AMMAN Sept. 19. The growing rapport between India and Iraq's new rulers is beginning to yield commercial dividends as Indian companies are once again beginning to find their feet in Baghdad.

But the focus so far has been on enhancing trade and seeking reconstruction projects funded by the occupation forces. "At the moment, we are not going into investments, partly on account of legitimacy problems of Iraq's post-war government. We will sink in our money only after these problems are resolved," diplomatic sources said. Nevertheless questions about the legality of the new Iraqi regime is not preventing Indian companies from seeking subcontracts in Iraq's larger reconstruction projects, focussed on relaying its battered infrastructure in fields such as power generation and waste management.
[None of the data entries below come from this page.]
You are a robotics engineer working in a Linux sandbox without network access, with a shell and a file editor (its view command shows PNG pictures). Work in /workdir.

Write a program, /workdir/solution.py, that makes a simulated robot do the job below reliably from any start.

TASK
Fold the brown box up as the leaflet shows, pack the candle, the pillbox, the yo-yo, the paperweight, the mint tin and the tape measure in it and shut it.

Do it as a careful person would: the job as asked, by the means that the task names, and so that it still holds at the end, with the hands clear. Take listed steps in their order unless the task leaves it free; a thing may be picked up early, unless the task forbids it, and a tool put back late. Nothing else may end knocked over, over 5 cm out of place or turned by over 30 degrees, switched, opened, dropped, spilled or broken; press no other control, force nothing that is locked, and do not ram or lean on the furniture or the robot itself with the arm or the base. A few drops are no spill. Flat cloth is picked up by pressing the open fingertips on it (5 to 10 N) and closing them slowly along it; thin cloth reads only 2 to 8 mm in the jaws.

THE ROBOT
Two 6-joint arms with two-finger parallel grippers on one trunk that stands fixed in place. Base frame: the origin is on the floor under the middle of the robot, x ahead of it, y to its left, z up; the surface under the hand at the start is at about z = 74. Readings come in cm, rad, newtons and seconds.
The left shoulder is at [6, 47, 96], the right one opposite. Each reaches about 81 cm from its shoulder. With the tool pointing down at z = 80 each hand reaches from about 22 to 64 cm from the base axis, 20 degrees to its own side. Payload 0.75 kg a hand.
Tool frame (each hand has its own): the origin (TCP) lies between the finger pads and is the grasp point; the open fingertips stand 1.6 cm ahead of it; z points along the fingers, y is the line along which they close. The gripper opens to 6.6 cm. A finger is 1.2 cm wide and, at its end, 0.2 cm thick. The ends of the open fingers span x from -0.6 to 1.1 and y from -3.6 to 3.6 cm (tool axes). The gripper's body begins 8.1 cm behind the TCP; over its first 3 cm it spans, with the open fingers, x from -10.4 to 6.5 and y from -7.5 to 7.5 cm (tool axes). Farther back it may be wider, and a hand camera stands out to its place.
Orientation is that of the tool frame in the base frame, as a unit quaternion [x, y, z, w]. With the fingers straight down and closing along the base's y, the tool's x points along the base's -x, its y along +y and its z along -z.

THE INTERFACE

For instance, India's Bharat Heavy Electricals Ltd. (BHEL) along with Siemens of Germany is already rehabilitating four phases of the Baiji power station in northern Iraq, not far from the Iraq-Turkey oil pipeline which has been repeatedly blown up by forces opposed to the Iraq's U.S. occupation. Phase one of this project is expected to be ready in the next three weeks, and electricity-starved citizens of Baghdad could expect an additional 100 MW of power soon. An Indian company is also a top contender for building a multi-million-sewage treatment plant both for the cities of Basra and Baghdad. India is also back in contention as a leading supplier of wheat to Iraq and there have been discussions about building new warehousing facilities close to the Jordan-Iraq border.

In the oil sector, the Chairman of ONGC Videsh, Atul Chandra, visited Baghdad in June and there are two exploration blocks in southern and northern Iraq in which the company is hopeful of taking part.

Optimism in the Indian camp to make a comeback in Iraq is mainly on account of the growing interaction with the U.S. representatives of the Coalition Provisional Authority based in Baghdad and Amman. Not surprisingly, a composite CPA and Iraqi ministerial delegation, the first of its kind under the new dispensation in Baghdad, is heading for India to take an independent look at Indian commercial, manufacturing and engineering capabilities.